Some of the side effects may include pain which results from occluding the blood supply, fever, infection and sepsis. The data also shows that if one resorts to a uterine fibroid embolization, the chances are higher that a patient may require a further surgery in two years which compared to women who underwent a straight myomectomy or an outright hysterectomy.¹⁴

HIGH INTENSITY FOCUSED ULTRASOUND (HIFU)
In contrast to Uterine Artery Embolization, HIFU uses no radiation. Rather, it acts much like the principle of using the magnifying glass to focus sunlight and burn paper. Focused ultrasound makes use of an acoustic lens to concentrate multiple intersecting beams of ultrasound on a target. Each single beam can pass through tissues with little effect but at the focal point where the beams all converge, the energy can generate heat high enough to ablate fibroids and cause cell death, blast ovarian cysts and even get rid of kidney stones.

On Oct. 2004, the US FDA first approved the HIFU for treatment of symptomatic uterine fibroids. The HIFU has been shown to be a safe and effective morality in achieving symptomatic relief while avoiding the risks inherent to surgery or other invasive therapies.15 Upto 16-20% will require additional intervention. ¹³

SURGICAL TREATMENT HYSTEROSCOPY
Hysteroscopic enucleation of a myoma is possible if the location of the myoma is inside the uterine cavity, the submucosal type.
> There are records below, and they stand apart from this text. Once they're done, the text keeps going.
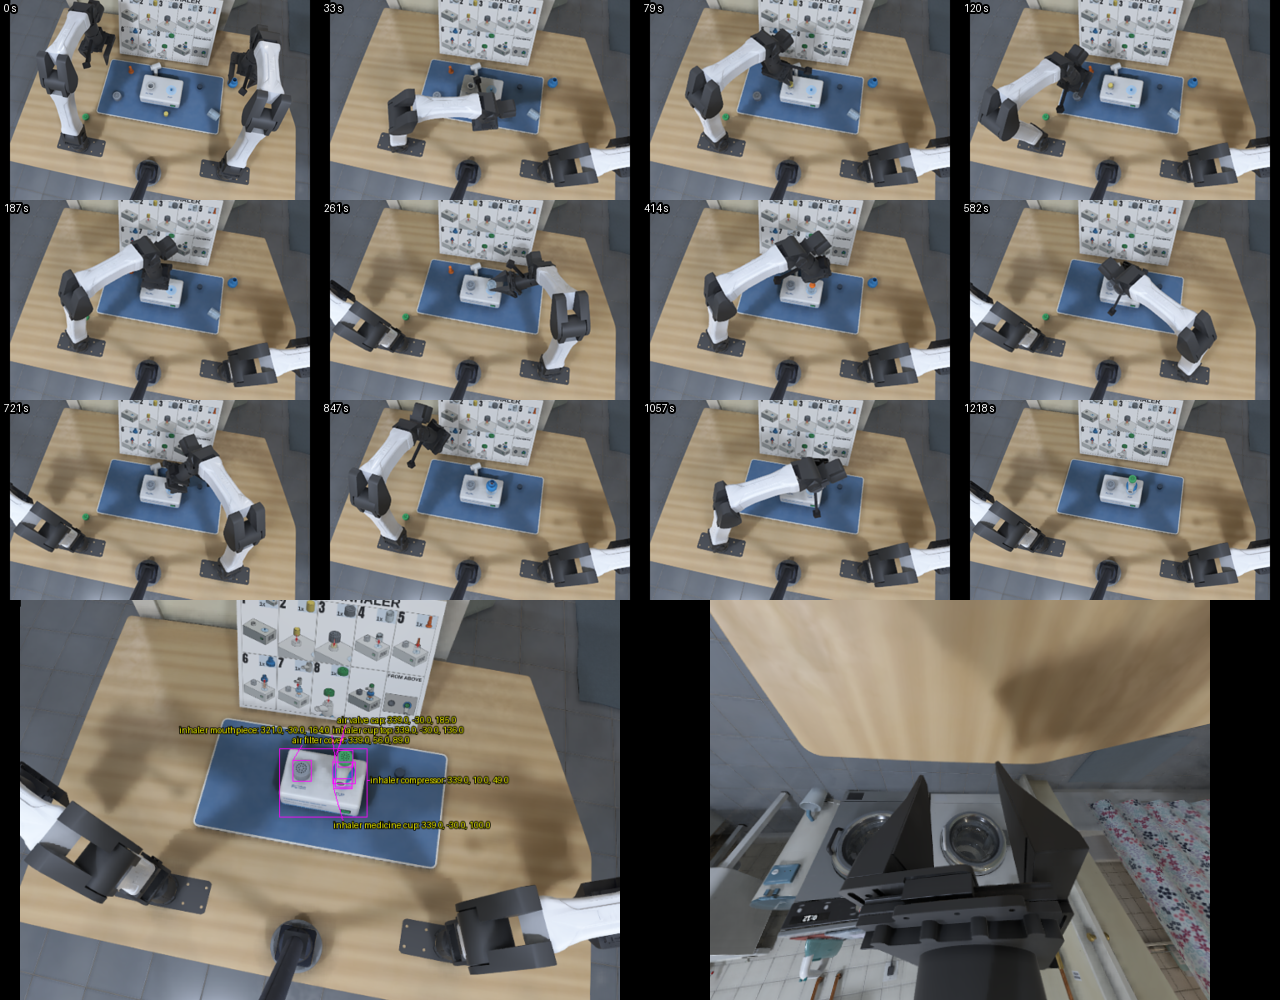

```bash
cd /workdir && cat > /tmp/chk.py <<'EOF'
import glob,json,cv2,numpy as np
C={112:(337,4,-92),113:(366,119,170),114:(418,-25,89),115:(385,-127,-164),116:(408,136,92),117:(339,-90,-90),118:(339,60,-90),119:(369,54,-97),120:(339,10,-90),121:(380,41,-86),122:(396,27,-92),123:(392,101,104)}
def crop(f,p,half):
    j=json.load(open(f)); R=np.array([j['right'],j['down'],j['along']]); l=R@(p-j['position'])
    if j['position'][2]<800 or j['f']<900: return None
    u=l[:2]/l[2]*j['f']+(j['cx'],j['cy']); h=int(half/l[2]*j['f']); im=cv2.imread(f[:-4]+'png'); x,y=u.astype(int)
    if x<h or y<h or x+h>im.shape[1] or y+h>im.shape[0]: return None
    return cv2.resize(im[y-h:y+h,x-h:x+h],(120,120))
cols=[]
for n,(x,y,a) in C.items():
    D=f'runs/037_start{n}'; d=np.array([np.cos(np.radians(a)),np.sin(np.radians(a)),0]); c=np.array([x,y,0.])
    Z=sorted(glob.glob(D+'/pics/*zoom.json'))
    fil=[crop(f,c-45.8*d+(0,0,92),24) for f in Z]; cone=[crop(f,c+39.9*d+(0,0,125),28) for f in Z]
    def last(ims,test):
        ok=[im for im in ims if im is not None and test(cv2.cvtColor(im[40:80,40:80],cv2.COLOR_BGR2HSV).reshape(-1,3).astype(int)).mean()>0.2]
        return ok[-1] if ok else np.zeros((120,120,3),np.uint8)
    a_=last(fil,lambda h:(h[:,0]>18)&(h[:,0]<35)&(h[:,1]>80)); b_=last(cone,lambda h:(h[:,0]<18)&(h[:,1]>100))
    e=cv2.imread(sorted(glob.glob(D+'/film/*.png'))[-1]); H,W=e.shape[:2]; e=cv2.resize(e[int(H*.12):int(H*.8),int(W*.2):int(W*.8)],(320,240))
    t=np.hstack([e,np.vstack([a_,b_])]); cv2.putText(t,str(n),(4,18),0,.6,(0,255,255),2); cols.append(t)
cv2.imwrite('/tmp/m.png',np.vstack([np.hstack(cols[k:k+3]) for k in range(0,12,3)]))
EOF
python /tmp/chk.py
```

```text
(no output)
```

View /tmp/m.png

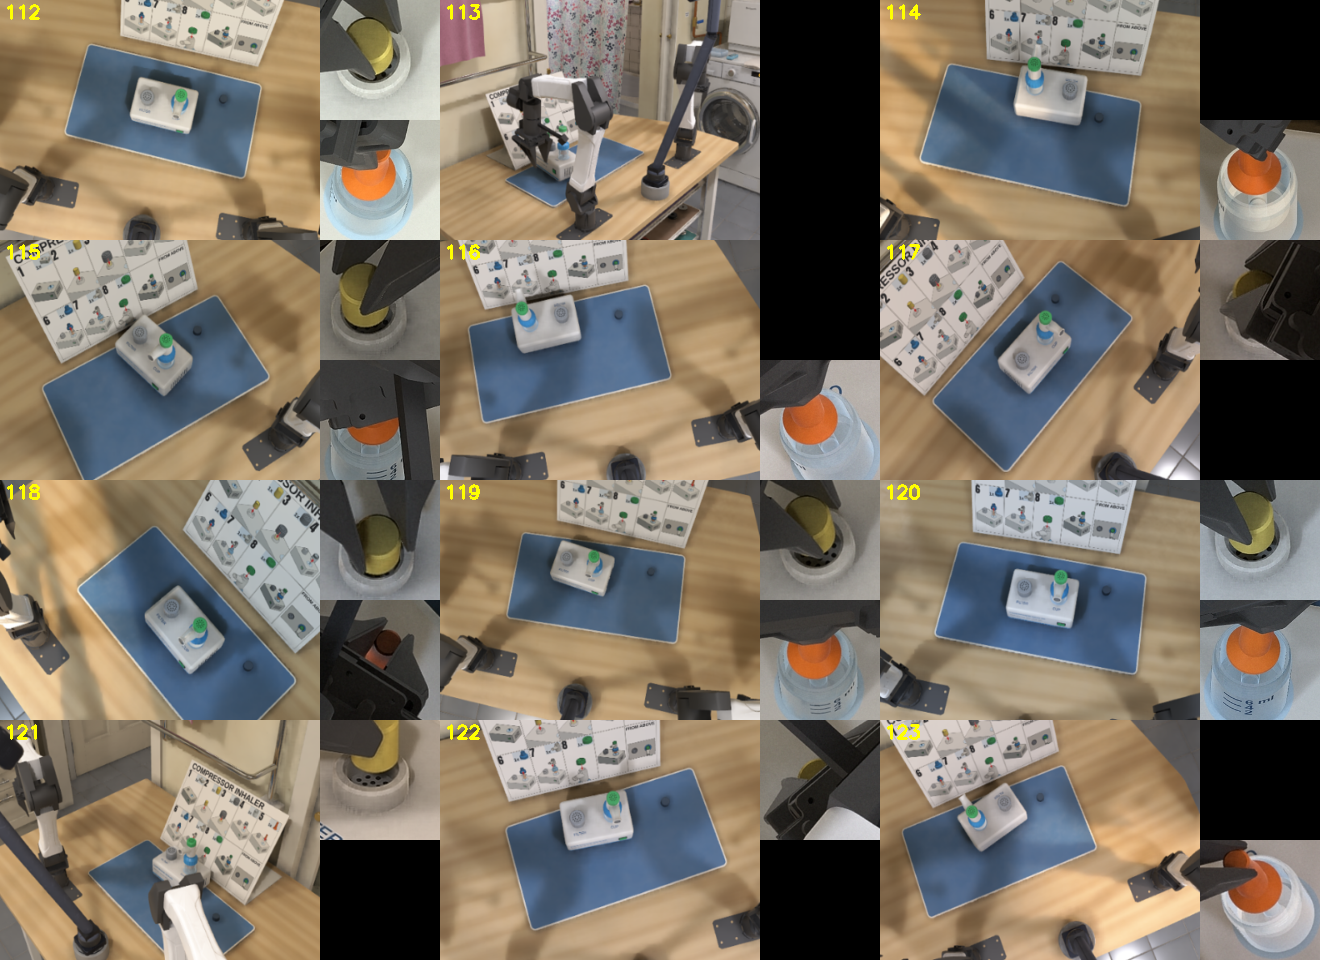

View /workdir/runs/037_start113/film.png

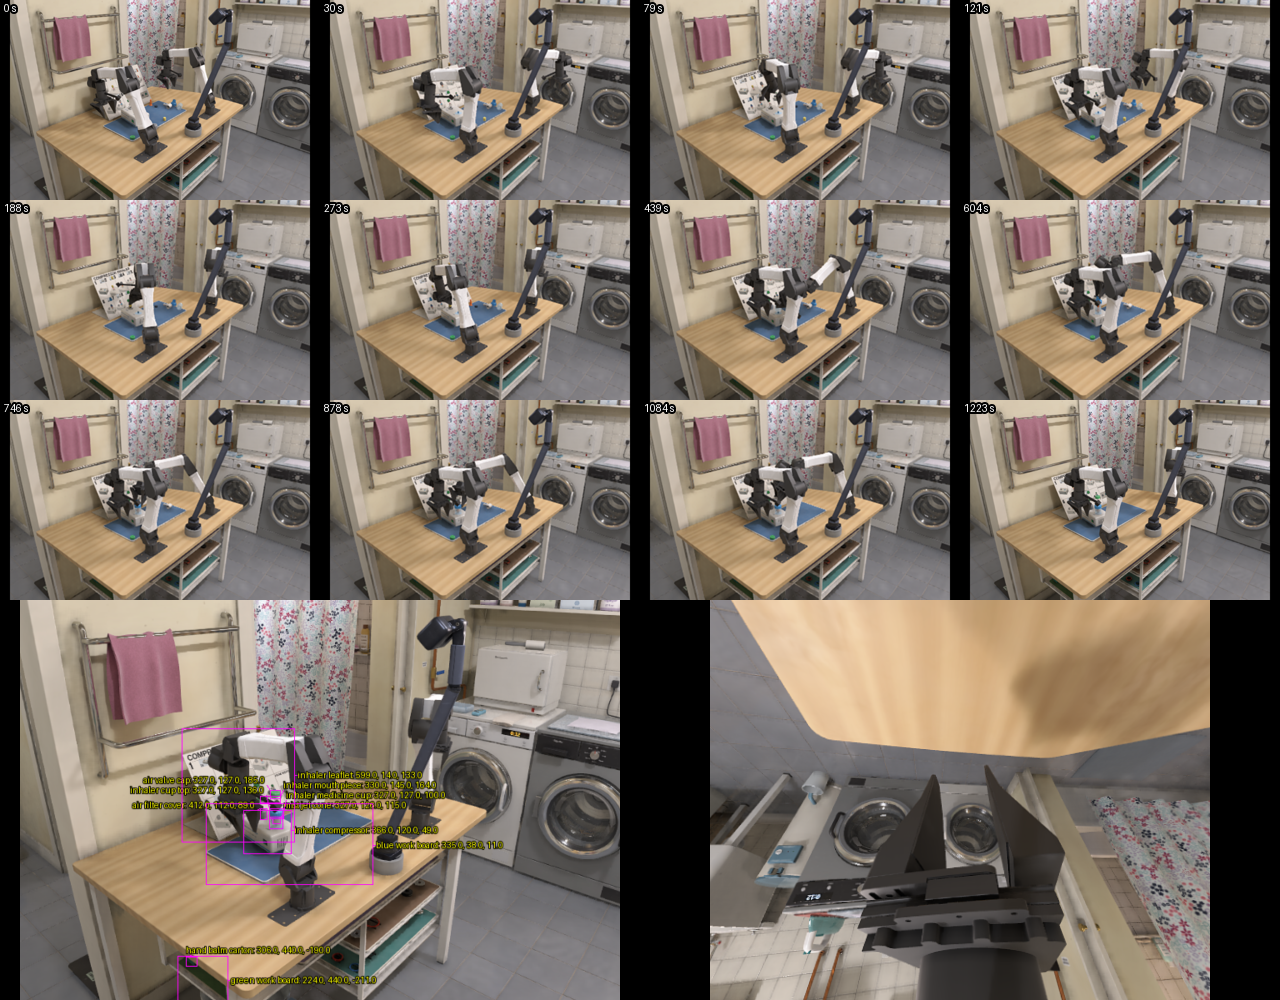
The patient usually comes to the clinic with complaints of bleeding. In fact, 59.8% of patients with myoma who present with vaginal bleeding actually have a submucosal myoma.16 It may also be discovered in patients who cannot get pregnant and in those with recurrent spontaneous abortion.17,18 Patients who have submucosal uterine fibroids may be attributed to dysregulated uterine contractility.¹⁹

In 20% of infertile patients, intrauterine fibroids or polyps are diagnosed.^17,20 After hysteroscopic resection of intrauterine myoma, pregnancy rates
reach about 50%21 and bleeding symptoms are resolved in 70-99% of cases.¹⁸

As previously presented, we go back to the International Federation of Gynecology & Obstetrics classification of myoma:
• Type 0: the myoma is located completely in the uterine cavity or pedunculated.
• Type 1: <50% of the myoma is located in the myometrium. • Type 2: >50% of the myoma is located in the myometrium.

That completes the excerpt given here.